Officials, teachers, journalists: US report: Ukrainians in occupied Cherson wanted

Since Cherson was liberated on November 11, the extent of the Russian occupation has become apparent.

Officials, teachers, journalists: US report: Ukrainians in occupied Cherson wanted

Since Cherson was liberated on November 11, the extent of the Russian occupation has become apparent. A Conflict Observatory report concludes that Russia used lists of names and license plates to target people. Many are still missing.

Hundreds of Ukrainians have been arrested and many have disappeared during the Russian occupation of the southern Ukrainian city of Kherson. This emerges from a study by the US University of Yale. The Conflict Observatory research group, whose work is supported by the US State Department, counted 226 unlawful arrests and enforced disappearances. About a quarter of the people were believed to have been tortured, and five of them died in captivity.

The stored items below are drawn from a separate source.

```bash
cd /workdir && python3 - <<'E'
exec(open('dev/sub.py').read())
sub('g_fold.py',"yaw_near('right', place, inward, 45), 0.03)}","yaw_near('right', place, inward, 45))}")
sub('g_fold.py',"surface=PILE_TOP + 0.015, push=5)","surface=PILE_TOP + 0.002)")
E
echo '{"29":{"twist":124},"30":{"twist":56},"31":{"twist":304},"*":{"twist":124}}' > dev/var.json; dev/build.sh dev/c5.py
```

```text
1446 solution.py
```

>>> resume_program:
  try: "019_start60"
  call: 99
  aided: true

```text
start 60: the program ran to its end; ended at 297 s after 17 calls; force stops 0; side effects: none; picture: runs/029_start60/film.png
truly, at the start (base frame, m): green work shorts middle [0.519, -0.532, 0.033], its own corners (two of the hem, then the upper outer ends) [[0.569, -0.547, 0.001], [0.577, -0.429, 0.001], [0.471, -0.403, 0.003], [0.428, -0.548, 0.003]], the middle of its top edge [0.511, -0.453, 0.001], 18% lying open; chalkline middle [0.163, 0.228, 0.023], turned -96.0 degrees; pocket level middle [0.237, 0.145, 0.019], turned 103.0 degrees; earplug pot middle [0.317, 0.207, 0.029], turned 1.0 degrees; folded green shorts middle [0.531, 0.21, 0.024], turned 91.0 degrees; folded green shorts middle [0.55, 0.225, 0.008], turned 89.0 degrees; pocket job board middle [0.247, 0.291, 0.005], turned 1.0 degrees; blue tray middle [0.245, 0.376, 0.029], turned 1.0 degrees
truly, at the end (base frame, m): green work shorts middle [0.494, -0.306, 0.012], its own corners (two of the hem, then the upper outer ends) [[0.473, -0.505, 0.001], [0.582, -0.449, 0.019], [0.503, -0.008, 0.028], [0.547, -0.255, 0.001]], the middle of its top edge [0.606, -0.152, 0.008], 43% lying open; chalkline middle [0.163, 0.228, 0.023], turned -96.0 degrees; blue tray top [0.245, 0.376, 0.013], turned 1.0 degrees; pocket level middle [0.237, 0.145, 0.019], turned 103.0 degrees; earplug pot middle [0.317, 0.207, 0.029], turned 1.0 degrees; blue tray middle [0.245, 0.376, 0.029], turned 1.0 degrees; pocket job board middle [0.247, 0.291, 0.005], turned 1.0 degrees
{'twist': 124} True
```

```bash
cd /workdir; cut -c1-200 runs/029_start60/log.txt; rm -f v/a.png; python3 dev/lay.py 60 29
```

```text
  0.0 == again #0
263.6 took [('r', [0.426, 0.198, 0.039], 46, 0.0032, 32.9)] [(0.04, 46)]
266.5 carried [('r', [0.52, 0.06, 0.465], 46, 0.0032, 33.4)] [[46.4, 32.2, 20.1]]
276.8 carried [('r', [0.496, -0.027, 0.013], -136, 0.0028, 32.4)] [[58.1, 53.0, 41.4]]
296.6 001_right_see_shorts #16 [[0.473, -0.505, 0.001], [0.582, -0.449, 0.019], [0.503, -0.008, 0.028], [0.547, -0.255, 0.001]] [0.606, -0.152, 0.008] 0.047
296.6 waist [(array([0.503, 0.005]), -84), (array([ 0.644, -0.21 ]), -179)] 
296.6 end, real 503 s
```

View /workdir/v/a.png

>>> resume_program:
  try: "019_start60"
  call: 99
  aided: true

According to the report, the Russian military and the Russian secret service FSB were behind most of the cases. Those affected were men of military age, including civil servants, teachers, law enforcement officials and journalists.

"These findings provide evidence for a number of alarming statements about the treatment of prisoners, including accounts of deaths in custody, the widespread use of torture and cruel, inhuman or degrading treatment, the looting of prisoners (and) sexual and gender-based violence," so the report.

Sources are also quoted as saying that after the Russian occupiers took Kherson in March, lists of names and license plates were used to target people they believed might oppose them. Crimean Tatars have also been targeted, many of whom have been accused of belonging to what Russia has labeled a "terrorist" Tatar group. The behavior pattern of the detainees shows that it is a matter of a "deliberate campaign," it said.

While some of those arrested have been released, many remain detained or missing since Russian forces withdrew from Kherson on November 11. The families were not given any information about the fate of their loved ones either.

The report makes it clear "that the Russian armed forces must be held accountable for the crimes they allegedly committed in Kherson."